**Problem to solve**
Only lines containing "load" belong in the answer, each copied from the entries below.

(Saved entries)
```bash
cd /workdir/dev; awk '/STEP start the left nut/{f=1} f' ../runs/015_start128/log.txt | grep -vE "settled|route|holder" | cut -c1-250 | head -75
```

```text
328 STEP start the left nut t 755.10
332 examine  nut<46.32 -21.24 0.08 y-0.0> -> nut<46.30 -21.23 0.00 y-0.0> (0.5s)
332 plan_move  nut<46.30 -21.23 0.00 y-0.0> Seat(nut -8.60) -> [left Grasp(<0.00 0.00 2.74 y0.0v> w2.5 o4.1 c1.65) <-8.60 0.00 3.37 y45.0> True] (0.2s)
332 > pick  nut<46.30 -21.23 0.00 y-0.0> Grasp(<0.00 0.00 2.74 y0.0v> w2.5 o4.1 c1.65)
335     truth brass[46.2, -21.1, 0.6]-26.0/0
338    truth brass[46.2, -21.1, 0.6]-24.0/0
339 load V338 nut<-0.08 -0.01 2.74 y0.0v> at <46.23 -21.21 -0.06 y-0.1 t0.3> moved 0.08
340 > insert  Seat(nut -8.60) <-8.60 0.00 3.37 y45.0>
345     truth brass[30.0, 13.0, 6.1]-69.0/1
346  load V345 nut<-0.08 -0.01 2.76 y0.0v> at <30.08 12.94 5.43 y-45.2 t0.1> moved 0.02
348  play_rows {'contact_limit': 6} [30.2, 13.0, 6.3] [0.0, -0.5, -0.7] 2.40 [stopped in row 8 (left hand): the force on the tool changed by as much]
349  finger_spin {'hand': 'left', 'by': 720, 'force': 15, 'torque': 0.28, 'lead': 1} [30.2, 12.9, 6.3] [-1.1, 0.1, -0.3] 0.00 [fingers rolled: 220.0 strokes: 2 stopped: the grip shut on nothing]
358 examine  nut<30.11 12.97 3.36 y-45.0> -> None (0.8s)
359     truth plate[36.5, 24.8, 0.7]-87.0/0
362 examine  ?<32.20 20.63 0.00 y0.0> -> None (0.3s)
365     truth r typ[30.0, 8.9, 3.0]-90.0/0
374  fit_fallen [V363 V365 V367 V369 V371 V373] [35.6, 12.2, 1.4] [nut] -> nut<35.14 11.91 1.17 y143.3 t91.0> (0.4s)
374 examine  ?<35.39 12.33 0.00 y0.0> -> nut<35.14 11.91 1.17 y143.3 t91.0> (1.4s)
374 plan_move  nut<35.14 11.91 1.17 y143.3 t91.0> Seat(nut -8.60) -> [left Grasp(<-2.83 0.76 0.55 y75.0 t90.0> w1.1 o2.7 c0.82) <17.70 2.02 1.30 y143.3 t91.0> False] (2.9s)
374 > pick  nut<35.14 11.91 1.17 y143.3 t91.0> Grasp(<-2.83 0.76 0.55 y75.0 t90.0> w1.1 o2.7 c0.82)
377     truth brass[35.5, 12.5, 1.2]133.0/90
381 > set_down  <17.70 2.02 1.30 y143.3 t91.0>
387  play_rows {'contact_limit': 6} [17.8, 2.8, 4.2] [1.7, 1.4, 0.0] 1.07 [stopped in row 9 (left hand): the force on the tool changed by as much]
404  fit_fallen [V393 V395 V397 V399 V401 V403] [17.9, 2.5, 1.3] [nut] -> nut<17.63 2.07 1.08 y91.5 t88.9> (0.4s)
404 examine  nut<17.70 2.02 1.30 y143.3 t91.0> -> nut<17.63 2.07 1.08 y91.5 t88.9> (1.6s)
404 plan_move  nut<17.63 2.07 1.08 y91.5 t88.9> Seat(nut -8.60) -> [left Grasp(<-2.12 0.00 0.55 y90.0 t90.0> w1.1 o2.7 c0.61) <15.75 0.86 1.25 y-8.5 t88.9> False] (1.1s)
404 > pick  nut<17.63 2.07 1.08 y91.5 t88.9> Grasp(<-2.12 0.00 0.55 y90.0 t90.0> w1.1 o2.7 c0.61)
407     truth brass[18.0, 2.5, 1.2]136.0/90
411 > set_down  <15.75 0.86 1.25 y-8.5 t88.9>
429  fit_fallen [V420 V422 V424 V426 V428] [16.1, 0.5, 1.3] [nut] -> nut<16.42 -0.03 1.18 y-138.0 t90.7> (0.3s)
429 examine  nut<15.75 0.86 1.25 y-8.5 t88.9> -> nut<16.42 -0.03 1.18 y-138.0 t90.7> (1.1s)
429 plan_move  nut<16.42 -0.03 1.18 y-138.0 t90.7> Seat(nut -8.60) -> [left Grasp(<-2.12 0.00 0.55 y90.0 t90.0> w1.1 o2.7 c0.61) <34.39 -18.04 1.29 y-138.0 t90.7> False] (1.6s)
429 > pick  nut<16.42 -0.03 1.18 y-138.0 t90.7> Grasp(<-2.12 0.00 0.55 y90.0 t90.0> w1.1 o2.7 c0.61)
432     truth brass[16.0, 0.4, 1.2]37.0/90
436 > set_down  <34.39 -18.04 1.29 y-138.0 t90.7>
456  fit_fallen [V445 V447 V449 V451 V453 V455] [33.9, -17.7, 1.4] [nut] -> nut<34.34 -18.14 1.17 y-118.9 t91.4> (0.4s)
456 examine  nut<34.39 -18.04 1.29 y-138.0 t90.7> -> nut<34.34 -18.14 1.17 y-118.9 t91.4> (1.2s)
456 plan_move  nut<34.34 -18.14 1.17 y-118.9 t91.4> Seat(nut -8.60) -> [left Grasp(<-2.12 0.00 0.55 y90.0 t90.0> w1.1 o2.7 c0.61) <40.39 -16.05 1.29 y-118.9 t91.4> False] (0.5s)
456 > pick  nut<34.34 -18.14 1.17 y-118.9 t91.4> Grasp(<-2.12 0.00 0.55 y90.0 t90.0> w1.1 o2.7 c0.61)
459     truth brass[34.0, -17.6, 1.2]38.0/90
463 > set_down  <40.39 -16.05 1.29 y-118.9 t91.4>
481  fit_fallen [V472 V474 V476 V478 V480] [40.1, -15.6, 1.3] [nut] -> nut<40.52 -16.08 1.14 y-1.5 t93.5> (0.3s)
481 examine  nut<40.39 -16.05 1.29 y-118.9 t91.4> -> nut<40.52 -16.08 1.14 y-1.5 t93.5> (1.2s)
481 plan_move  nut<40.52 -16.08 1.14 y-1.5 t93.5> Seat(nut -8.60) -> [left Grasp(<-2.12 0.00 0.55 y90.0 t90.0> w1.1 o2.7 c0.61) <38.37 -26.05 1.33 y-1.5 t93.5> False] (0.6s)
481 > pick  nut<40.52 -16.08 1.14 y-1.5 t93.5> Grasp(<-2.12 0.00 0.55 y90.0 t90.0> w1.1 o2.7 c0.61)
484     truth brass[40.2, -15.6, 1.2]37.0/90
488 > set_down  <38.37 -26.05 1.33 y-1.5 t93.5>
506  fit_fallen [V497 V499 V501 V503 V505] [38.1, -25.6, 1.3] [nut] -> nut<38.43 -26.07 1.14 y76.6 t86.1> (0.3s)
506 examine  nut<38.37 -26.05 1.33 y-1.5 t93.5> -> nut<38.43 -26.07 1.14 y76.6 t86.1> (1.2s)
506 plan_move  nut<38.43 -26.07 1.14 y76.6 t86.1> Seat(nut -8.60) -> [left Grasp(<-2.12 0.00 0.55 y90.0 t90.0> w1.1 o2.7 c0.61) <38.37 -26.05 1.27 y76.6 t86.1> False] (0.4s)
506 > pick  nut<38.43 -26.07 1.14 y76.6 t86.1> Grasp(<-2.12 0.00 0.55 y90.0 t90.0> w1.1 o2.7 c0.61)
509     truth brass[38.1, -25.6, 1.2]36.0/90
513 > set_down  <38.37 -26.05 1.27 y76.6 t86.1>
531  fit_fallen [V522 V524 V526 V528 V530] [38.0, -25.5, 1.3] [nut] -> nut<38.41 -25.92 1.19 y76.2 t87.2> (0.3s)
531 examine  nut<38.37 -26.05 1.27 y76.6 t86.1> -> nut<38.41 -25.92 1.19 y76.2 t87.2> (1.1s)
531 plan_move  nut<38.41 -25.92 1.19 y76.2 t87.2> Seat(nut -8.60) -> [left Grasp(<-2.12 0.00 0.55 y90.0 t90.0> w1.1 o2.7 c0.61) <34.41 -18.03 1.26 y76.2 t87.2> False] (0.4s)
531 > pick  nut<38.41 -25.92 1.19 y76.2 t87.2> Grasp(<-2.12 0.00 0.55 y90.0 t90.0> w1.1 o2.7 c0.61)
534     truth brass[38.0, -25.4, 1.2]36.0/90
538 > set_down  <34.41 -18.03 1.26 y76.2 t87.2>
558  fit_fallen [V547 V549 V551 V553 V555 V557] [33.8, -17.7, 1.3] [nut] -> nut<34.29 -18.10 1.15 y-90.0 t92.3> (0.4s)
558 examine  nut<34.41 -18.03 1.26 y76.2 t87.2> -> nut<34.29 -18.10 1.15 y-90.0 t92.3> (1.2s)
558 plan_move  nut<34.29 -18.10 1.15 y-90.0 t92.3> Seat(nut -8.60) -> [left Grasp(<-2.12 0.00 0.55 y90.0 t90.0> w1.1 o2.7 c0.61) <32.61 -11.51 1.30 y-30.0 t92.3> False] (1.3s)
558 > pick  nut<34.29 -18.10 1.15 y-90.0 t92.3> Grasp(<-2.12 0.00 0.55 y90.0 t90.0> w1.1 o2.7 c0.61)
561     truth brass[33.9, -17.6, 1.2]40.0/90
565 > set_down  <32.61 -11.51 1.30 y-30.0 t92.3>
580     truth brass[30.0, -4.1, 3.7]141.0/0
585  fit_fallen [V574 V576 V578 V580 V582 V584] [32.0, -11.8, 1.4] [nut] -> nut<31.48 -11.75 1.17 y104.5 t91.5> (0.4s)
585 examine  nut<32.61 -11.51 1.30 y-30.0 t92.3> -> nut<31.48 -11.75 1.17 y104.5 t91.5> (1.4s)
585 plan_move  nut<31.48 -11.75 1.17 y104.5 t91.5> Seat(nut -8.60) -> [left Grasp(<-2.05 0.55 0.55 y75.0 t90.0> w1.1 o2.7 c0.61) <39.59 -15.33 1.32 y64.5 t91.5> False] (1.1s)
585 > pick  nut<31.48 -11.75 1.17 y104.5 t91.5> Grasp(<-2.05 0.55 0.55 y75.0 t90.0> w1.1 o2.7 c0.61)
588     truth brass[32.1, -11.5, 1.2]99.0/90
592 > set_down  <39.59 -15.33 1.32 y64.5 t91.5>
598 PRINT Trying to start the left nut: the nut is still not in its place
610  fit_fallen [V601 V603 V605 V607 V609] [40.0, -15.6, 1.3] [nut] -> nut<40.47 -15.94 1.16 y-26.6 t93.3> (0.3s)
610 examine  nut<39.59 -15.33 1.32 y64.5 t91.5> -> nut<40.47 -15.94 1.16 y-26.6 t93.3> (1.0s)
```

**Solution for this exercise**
339 load V338 nut<-0.08 -0.01 2.74 y0.0v> at <46.23 -21.21 -0.06 y-0.1 t0.3> moved 0.08
346  load V345 nut<-0.08 -0.01 2.76 y0.0v> at <30.08 12.94 5.43 y-45.2 t0.1> moved 0.02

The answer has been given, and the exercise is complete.